1. An elevator counterweight assembly comprising:

a frame constructed and arranged to move between a collapsed state and a deployed state; and

a first weight supported by the frame when in the deployed state.

2. The elevator counterweight assembly set forth in claim 1, wherein the frame includes a plurality of members and a plurality of joints, and wherein each member is engaged to the adjacent member by a joint of the plurality of joints.

3. The elevator counterweight assembly set forth in claim 2, further comprising:

a sheave engaged to the frame.

4. The elevator counterweight assembly set forth in claim 3, wherein each joint of the plurality of joints includes at least one pin extending through adjacent members of the plurality of members and along a pivot axis.

5. The elevator counterweight assembly set forth in claim 4, wherein the at least one pin is a threaded bolt.

6. The elevator counterweight assembly set forth in claim 5, wherein each joint of the plurality of joints include a locking feature constructed and arranged to lock the frame in the deployed state.

7. The elevator counterweight assembly set forth in claim 6, wherein the locking feature is a snap fit arrangement carried between adjacent members of the plurality of members.

8. The elevator counterweight assembly set forth in claim 6, wherein the locking feature includes a detachable fastener spaced from the centerline.

9. The elevator counterweight assembly set forth in claim 8, wherein the detachable fastener is a threaded fastener constructed and arranged to extend through adjacent members of the plurality of members.

10. The elevator counterweight assembly set forth in claim 9, wherein the locking feature is disposed between the pivot axis and an end of at least one of the adjacent members.

11. The elevator counterweight assembly set forth in claim 10, further comprising:

a second weight supported by the frame when in the deployed state.

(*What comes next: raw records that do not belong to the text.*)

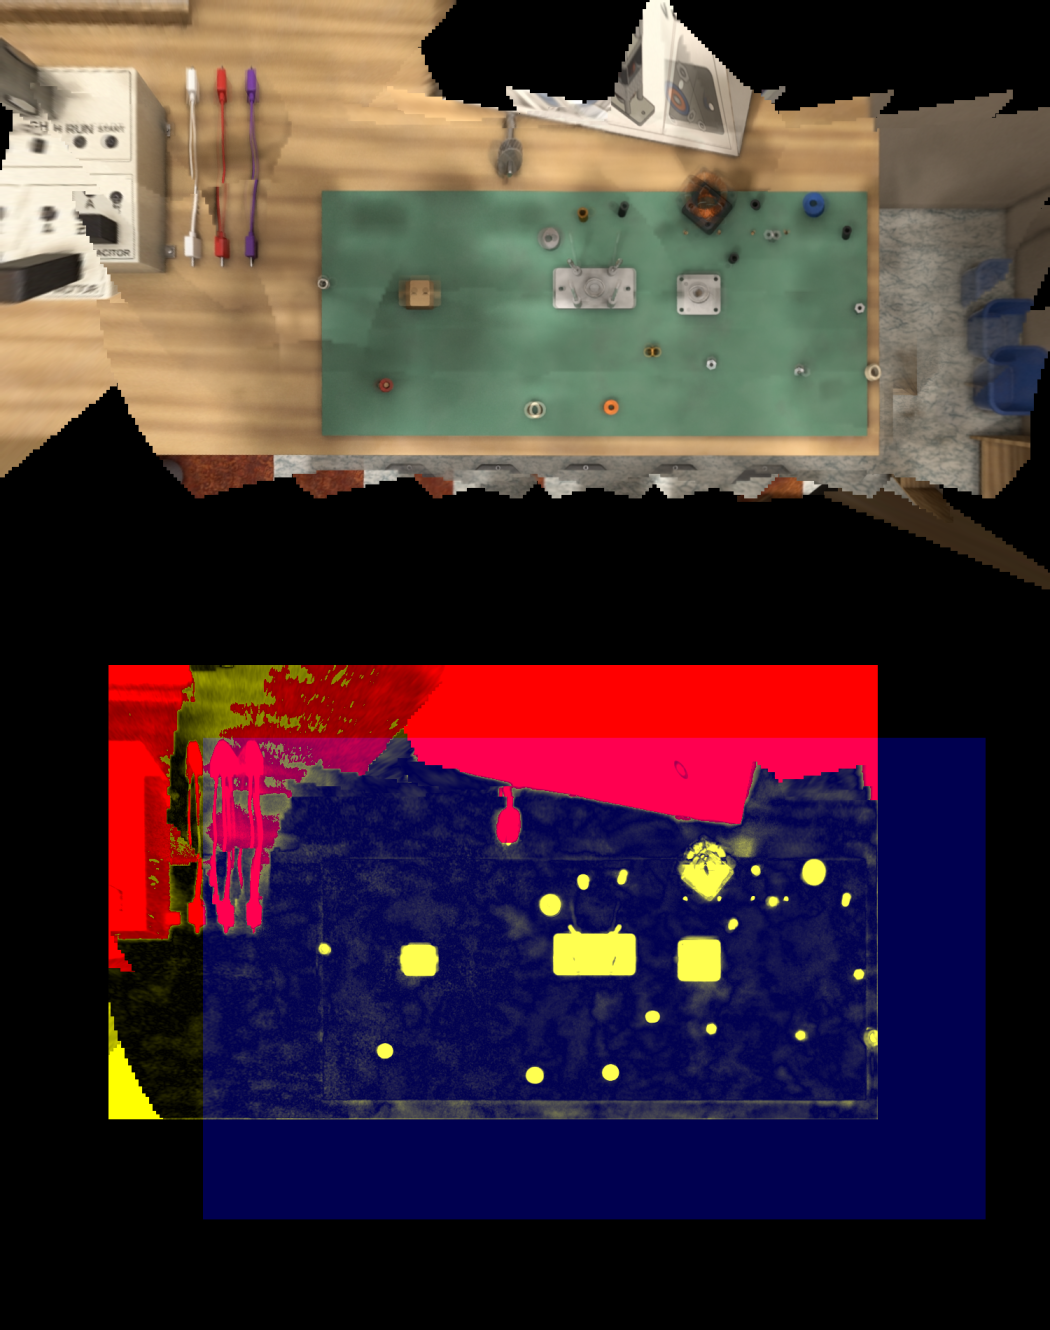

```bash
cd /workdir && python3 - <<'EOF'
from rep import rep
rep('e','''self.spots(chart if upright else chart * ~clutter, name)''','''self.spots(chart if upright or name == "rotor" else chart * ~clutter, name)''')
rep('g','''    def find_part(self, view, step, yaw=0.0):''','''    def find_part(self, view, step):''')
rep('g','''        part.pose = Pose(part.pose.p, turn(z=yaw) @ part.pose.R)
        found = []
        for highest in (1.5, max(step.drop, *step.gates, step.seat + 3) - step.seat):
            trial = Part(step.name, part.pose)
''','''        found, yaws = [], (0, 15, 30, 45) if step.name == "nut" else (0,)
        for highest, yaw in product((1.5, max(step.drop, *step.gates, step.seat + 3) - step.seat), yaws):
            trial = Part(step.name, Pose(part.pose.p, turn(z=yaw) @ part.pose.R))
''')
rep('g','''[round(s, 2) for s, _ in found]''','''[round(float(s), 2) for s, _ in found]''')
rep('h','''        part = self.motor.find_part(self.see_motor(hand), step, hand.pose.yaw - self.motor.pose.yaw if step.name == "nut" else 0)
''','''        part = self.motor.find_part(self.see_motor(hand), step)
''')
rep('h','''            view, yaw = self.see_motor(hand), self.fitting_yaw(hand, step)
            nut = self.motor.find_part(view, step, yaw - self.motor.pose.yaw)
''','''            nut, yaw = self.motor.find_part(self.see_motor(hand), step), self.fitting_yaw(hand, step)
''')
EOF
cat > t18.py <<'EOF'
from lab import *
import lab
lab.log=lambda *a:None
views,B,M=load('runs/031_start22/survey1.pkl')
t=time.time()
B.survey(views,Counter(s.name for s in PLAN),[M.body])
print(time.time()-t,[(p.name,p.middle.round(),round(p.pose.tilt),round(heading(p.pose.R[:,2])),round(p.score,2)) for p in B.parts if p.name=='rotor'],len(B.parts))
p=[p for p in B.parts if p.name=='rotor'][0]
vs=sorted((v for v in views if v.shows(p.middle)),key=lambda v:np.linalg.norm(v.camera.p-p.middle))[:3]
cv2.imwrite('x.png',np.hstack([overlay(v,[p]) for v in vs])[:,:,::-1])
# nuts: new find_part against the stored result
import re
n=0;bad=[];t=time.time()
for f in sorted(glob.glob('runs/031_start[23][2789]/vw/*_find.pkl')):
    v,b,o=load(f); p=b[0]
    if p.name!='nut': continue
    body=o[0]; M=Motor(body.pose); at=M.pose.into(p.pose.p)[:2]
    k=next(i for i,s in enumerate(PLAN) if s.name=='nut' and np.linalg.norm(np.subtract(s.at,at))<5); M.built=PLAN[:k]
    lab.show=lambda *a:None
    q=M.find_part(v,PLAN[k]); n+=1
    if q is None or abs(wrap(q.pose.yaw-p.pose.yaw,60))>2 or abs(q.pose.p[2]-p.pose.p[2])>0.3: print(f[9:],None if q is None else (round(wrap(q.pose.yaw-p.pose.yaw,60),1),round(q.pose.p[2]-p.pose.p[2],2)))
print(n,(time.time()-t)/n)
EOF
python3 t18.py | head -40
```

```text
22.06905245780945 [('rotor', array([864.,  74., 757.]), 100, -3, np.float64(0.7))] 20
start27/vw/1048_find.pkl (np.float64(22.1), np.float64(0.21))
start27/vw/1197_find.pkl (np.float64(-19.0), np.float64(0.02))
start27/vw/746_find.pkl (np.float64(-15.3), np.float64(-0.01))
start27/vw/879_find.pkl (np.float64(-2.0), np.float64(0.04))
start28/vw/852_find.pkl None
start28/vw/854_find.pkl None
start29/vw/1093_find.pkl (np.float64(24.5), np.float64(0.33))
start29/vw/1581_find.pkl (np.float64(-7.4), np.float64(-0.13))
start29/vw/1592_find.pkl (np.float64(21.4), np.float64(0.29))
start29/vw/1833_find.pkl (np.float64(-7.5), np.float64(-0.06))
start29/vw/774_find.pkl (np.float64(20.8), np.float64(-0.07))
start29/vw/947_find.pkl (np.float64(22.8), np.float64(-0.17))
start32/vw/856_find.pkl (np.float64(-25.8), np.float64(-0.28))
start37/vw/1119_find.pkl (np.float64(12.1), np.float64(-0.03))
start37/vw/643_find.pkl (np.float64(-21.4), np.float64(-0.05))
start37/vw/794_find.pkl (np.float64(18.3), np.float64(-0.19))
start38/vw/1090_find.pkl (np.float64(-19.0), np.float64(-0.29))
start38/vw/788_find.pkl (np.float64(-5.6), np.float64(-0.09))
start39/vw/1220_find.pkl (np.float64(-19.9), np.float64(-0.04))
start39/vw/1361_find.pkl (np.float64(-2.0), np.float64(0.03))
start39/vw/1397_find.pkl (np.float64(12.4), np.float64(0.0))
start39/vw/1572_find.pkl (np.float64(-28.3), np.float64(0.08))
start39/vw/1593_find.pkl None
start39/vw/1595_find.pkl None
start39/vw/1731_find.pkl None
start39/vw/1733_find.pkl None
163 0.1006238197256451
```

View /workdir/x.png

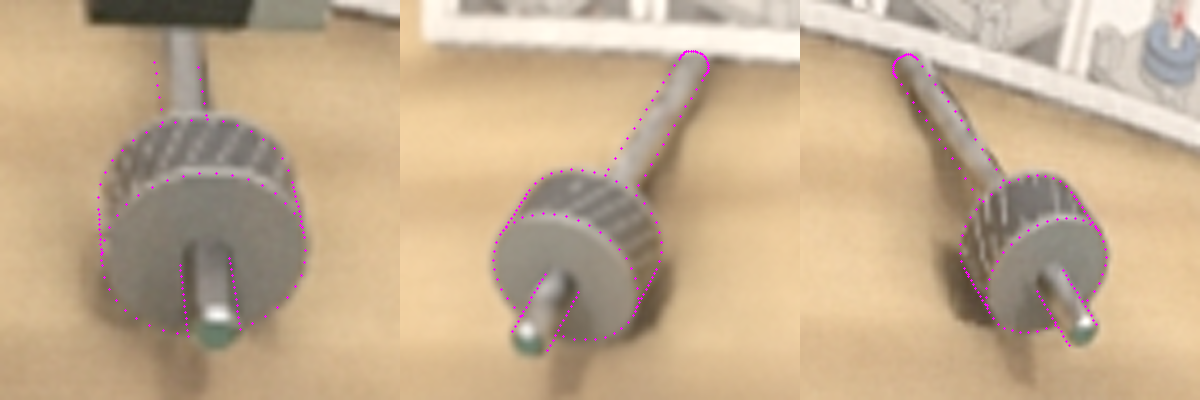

12. The elevator counterweight assembly set forth in claim 11, wherein the plurality of members include upper and lower beams disposed substantially horizontally, and left and right uprights disposed substantially vertically when in the deployed state.

13. The elevator counterweight assembly set forth in claim 12, wherein the upper beam is substantially collinear with the right upright, and the lower beam is substantially collinear with the left upright when in the collapsed state.

14. The elevator counterweight assembly set forth in claim 13, wherein the plurality of joints include an upper right joint carried between the upper beam and the right upright, a lower right joint carried between the right upright and the lower beam, a lower left joint carried between the lower beam and the left upright, and an upper left joint carried between the left upright and the upper beam.

15. The elevator counterweight assembly set forth in claim 14, wherein the lower right and lower left joints each include a pin extending through respective adjacent members and along a pivot axis.

16. The elevator counterweight assembly set forth in claim 15, wherein the lower right and lower left joints each include a locking feature carried between respective pivot axis and respective distal ends of the right and left uprights.

17. The elevator counterweight assembly set forth in claim 16, wherein the locking feature of the lower right joint is spaced below the pivot axis of the lower right joint when in the deployed state, and the locking feature of the lower left joint is spaced above the pivot axis of the lower left joint when in the deployed state.

18. A method of erecting an elevator counterweight assembly comprising:

unfolding a frame from a collapsed state to a deployed state; and

attaching at least one weight to the frame.

19. The method set forth in claim 18 further comprising:

engaging a locking feature of each one of a plurality of joints of the frame when in the deployed state.